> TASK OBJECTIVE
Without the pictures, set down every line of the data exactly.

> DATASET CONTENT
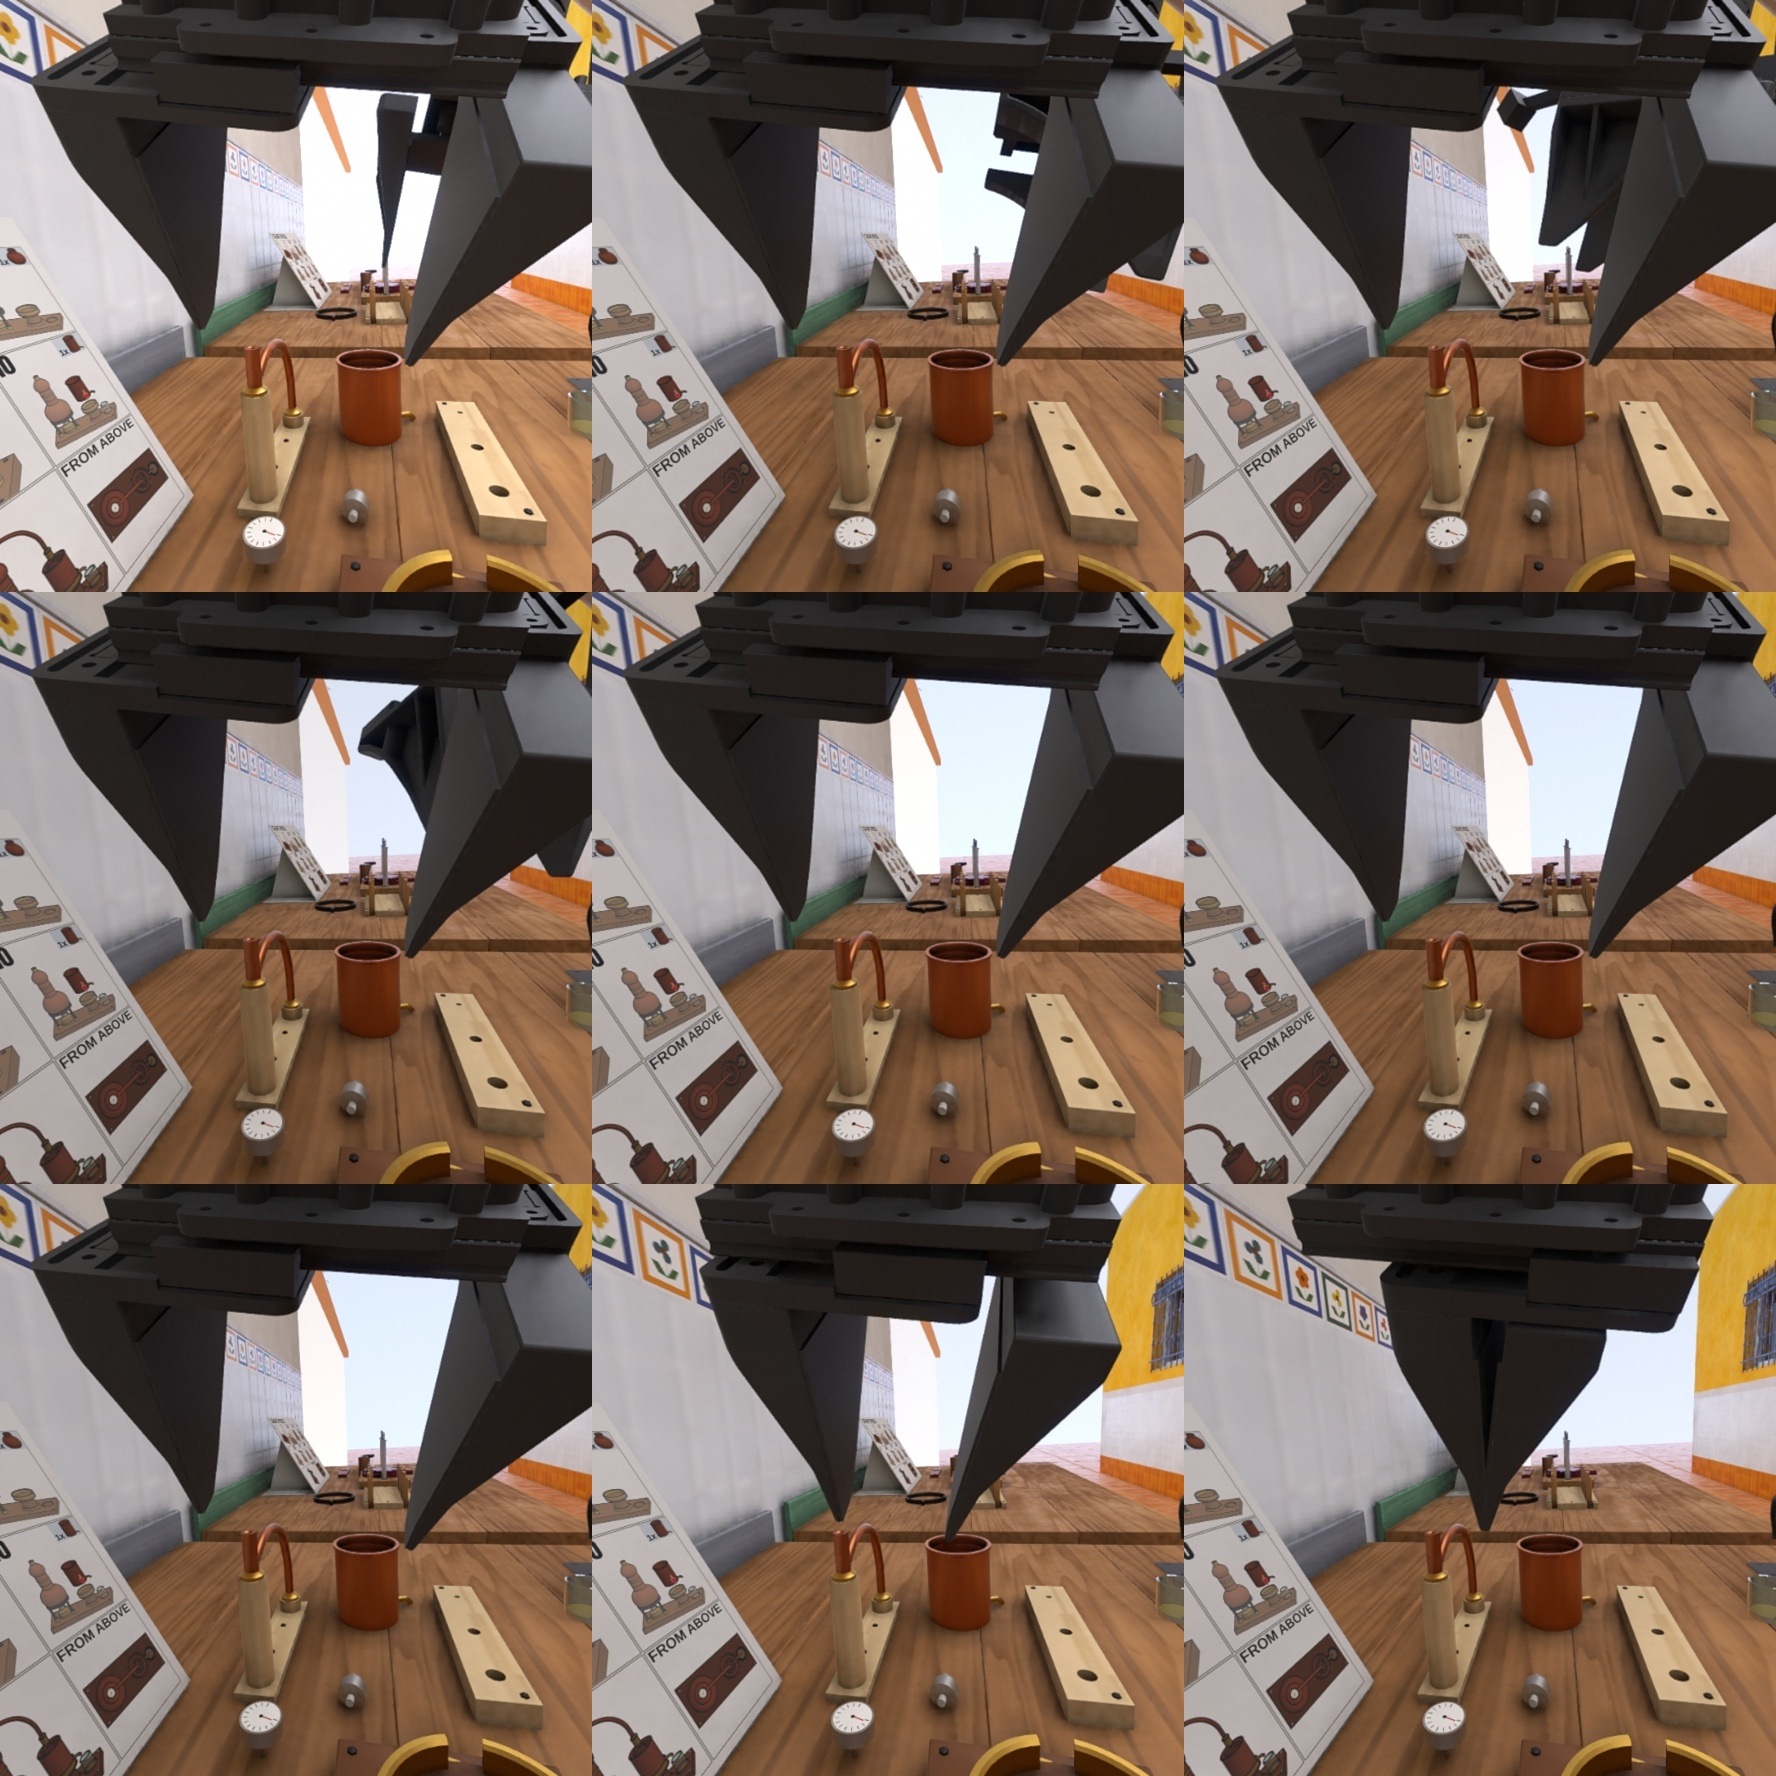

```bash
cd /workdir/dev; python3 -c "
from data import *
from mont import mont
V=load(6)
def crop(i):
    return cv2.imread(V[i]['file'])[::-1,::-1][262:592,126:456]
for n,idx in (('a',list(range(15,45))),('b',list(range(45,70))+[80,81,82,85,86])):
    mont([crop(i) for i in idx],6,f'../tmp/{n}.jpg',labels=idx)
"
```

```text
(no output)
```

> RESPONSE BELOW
```bash
cd /workdir/dev; python3 -c "
from data import *
from mont import mont
V=load(6)
def crop(i):
    return cv2.imread(V[i]['file'])[::-1,::-1][262:592,126:456]
for n,idx in (('a',list(range(15,45))),('b',list(range(45,70))+[80,81,82,85,86])):
    mont([crop(i) for i in idx],6,f'../tmp/{n}.jpg',labels=idx)
"
```

```text
(no output)
```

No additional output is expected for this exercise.